Soprattutto, l’esperienza nel mondo della ricerca mi ha insegnato a essere critico verso il mio lavoro, per cercare di individuare problemi logici, matematici o informatici e rendere i risultati solidi e credibili. È un modo carino di dire che ho imparato a rompere le scatole a me stesso e ai colleghi.
Ti penti di qualcosa in relazione al dottorato e alle scelte successive?
L’unica cosa di cui mi pento (ma più che un pentimento è un "accipicchia se solo ci avessi pensato prima sarebbe stato meglio, ma vabbè non è una tragedia") è non aver iniziato prima ad approfondire i temi del Machine Learning e dell’intelligenza artificiale.

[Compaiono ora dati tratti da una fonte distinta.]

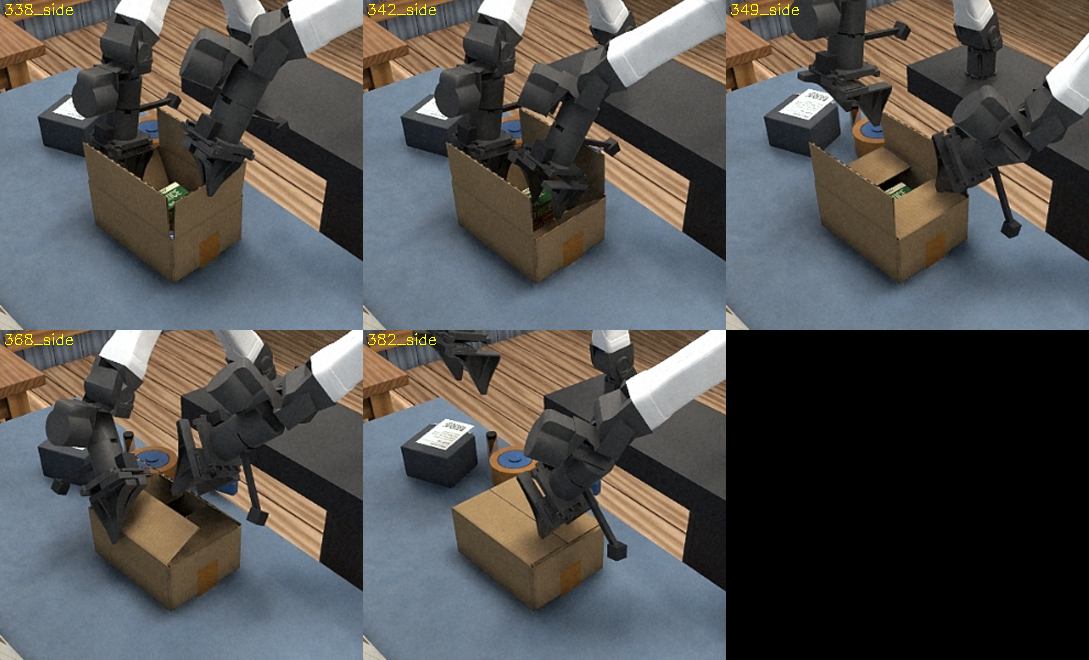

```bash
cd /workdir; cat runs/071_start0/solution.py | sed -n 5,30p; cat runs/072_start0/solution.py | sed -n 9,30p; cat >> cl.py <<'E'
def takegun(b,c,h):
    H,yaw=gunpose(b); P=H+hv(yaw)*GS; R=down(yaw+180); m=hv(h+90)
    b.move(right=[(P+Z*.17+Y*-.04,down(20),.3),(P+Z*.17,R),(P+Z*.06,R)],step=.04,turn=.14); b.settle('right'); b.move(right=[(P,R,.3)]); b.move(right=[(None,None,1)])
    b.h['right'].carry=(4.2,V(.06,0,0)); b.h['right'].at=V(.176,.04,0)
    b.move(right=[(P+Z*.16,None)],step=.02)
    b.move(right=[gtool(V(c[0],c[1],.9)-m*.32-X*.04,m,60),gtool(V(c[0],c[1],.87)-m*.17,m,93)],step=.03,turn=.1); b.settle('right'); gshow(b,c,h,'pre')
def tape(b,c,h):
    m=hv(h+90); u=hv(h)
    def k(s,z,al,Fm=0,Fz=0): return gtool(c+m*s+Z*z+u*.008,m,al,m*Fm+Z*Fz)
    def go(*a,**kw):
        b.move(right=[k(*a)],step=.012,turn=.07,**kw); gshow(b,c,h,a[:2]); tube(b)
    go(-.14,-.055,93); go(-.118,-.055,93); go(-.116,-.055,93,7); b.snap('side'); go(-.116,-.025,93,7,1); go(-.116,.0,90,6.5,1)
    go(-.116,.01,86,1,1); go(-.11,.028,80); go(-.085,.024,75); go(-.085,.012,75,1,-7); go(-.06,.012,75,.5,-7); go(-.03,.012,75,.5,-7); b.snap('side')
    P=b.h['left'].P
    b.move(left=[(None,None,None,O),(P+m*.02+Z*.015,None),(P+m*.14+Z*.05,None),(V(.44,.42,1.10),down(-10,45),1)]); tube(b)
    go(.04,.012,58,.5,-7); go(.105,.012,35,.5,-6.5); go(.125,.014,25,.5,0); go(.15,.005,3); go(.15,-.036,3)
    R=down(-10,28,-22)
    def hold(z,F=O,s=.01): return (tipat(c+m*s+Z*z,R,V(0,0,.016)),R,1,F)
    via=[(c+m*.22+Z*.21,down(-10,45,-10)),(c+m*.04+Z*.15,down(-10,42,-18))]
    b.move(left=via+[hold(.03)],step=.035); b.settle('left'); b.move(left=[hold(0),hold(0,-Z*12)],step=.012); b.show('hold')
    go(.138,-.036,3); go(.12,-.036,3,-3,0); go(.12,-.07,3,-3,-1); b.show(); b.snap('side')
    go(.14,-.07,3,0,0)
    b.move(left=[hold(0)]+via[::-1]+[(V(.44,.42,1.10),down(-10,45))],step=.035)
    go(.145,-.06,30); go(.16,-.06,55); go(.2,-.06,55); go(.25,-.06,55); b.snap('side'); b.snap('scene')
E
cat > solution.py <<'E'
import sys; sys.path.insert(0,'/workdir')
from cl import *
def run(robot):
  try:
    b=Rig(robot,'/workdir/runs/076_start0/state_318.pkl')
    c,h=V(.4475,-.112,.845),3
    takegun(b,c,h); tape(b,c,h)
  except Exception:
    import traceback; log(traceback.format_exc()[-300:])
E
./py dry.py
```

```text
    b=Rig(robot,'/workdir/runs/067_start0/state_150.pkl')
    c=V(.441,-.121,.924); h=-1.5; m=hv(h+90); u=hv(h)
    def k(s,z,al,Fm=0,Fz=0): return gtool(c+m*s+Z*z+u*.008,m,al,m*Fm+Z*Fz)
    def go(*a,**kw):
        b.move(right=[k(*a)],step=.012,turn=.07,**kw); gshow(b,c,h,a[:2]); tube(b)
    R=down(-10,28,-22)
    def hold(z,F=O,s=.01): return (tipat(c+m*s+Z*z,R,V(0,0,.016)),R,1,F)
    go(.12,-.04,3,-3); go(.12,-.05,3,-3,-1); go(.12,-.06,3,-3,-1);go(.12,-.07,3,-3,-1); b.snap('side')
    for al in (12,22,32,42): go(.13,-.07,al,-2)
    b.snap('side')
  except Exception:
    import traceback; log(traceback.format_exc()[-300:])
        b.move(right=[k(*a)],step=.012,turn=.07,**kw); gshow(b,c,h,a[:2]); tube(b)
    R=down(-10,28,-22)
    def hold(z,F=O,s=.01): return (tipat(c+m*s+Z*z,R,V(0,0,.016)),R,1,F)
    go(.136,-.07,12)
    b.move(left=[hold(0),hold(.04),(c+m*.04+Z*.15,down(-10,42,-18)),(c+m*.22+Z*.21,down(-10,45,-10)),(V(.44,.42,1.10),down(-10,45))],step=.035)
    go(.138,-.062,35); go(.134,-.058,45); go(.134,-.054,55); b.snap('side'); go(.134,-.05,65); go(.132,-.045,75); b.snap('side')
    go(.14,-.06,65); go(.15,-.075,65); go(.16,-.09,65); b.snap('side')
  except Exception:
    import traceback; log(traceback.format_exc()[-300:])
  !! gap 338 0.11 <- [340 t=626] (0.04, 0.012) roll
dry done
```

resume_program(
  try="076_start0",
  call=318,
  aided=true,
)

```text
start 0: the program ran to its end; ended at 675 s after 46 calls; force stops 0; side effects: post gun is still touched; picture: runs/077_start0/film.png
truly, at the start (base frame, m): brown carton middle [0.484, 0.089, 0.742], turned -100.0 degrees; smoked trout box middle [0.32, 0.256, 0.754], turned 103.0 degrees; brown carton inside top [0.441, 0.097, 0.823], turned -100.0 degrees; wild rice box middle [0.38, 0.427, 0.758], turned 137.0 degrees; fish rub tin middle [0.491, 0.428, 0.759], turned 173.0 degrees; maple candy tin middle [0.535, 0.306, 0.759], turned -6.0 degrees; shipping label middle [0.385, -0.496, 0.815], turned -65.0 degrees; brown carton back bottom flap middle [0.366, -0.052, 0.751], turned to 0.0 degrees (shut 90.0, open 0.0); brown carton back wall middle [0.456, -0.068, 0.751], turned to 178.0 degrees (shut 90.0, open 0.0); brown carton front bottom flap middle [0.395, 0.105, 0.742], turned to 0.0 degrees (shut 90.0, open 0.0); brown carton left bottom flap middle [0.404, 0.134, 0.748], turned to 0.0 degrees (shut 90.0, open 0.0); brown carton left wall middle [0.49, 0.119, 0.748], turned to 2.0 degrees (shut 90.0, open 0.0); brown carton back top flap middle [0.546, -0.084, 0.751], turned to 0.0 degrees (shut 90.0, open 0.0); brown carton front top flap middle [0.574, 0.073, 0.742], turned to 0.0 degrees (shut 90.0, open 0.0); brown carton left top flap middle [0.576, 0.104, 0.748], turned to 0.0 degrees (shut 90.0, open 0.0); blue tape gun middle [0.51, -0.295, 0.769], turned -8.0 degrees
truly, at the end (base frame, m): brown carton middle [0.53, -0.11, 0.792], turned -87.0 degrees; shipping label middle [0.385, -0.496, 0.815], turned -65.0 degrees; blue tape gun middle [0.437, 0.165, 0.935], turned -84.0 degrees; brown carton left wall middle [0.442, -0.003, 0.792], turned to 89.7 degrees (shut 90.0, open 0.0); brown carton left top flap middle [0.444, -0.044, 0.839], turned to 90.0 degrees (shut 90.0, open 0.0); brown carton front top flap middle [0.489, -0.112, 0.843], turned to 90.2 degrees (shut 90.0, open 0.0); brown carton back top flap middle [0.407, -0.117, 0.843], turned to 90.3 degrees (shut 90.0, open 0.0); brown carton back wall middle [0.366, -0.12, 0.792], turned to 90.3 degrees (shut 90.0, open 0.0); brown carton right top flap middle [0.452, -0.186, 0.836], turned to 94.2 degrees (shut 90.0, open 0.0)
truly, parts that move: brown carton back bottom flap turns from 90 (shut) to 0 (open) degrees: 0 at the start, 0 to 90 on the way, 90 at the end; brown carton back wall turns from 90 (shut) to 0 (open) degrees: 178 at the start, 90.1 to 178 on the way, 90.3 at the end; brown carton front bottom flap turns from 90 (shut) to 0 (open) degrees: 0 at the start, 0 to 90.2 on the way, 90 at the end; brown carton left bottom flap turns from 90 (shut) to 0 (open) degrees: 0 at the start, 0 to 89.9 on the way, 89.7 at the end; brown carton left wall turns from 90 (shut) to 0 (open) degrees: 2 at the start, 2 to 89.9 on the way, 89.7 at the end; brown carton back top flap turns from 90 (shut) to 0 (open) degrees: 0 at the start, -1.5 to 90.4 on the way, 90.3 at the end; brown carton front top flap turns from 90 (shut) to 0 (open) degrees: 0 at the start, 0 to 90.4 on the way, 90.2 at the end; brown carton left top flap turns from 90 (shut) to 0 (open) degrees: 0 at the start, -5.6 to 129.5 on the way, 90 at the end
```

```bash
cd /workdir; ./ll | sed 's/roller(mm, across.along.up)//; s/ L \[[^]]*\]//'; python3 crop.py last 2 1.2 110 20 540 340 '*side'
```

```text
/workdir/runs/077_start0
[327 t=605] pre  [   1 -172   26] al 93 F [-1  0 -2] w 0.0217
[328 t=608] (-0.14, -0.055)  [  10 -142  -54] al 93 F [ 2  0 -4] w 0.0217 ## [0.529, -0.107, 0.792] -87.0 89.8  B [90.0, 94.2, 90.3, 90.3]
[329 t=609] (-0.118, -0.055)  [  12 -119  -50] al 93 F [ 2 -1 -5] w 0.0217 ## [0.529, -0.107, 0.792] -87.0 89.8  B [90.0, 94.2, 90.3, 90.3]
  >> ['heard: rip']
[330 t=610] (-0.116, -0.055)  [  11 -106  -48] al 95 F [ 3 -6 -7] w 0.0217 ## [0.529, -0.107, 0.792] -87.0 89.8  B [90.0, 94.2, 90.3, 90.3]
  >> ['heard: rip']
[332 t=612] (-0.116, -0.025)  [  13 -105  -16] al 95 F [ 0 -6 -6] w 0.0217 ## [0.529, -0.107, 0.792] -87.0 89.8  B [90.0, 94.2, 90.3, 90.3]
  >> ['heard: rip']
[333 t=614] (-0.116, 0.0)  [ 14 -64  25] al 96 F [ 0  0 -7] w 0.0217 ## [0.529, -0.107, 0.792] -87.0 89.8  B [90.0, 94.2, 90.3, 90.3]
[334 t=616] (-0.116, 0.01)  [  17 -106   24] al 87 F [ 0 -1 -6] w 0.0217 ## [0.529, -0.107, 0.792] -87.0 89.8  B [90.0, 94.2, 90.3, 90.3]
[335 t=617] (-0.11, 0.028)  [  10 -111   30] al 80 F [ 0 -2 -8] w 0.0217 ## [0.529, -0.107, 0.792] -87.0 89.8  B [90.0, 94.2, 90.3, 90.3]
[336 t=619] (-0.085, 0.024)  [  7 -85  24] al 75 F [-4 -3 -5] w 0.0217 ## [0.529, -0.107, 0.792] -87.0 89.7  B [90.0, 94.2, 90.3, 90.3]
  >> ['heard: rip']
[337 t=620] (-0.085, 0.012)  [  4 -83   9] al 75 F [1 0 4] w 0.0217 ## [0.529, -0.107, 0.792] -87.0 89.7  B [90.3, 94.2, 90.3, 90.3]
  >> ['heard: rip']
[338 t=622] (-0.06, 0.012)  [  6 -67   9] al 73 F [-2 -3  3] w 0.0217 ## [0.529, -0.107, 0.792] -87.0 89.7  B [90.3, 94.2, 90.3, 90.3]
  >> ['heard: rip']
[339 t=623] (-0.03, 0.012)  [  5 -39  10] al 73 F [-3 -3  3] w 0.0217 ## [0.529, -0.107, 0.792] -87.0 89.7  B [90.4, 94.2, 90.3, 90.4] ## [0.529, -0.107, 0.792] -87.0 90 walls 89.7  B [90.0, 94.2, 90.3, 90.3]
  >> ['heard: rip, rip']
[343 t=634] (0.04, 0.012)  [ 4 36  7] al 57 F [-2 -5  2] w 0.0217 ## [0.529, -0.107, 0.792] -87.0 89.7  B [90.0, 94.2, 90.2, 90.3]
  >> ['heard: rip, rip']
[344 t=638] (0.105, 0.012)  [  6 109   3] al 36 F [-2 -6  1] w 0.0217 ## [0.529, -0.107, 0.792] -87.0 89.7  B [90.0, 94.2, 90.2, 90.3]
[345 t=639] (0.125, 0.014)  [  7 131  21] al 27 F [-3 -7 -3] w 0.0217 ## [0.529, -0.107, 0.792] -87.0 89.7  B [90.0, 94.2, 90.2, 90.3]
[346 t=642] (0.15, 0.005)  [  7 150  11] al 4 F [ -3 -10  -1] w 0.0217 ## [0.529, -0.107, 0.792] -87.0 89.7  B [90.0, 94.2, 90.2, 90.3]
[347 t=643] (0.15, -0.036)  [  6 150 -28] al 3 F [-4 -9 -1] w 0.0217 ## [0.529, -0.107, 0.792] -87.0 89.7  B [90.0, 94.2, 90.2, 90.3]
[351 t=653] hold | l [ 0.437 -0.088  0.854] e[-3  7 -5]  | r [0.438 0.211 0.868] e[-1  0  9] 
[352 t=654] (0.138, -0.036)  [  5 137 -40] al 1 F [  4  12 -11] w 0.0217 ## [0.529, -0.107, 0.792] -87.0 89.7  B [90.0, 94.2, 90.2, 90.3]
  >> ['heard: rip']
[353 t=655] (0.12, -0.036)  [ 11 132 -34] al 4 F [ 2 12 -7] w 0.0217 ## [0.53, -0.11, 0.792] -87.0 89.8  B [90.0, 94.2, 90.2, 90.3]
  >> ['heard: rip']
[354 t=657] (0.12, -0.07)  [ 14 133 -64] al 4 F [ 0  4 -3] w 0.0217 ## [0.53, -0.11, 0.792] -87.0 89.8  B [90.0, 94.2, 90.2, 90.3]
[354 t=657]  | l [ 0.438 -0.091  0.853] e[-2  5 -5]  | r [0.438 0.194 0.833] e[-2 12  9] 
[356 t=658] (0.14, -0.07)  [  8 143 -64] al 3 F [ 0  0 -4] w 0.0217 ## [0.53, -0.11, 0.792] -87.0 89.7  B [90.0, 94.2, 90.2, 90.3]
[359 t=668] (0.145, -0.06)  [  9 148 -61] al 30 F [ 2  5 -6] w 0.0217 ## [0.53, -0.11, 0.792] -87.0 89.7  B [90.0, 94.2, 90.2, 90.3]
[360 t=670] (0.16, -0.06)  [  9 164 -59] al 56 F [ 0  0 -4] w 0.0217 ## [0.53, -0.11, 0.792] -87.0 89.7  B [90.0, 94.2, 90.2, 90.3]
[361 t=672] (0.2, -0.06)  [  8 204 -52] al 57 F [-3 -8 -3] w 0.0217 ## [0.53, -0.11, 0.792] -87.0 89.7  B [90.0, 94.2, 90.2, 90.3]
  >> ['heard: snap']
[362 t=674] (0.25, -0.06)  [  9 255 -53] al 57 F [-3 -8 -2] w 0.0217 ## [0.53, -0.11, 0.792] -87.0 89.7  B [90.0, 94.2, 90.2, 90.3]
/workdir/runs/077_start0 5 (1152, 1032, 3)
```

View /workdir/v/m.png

Gli algoritmi alla base spesso sono relativamente semplici da un punto di vista matematico e statistico pur essendo spesso estremamente potenti in termini dei risultati che possono portare. Se avessi iniziato prima a studiarli di sicuro sarei stato più produttivo durante gli anni dei post-doc e avrei imparato prima a utilizzare termini trendy come "reti neurali", "training e validation", "regressione non lineare", "loss function" e "gradient boosting".
Quali consigli vorresti dare a chi sta affrontando il momento della transizione?
Se avete qualche mese, fatevi un bel viaggio lungo e poi prendetevi del tempo per approfondire temi più legati alla professione che vorreste fare in ambito non accademico.
E ascoltate i Nanowar Of Steel che qualche stream in più potrebbe aiutarmi a fare la transizione definitiva verso il mondo della musica full-time.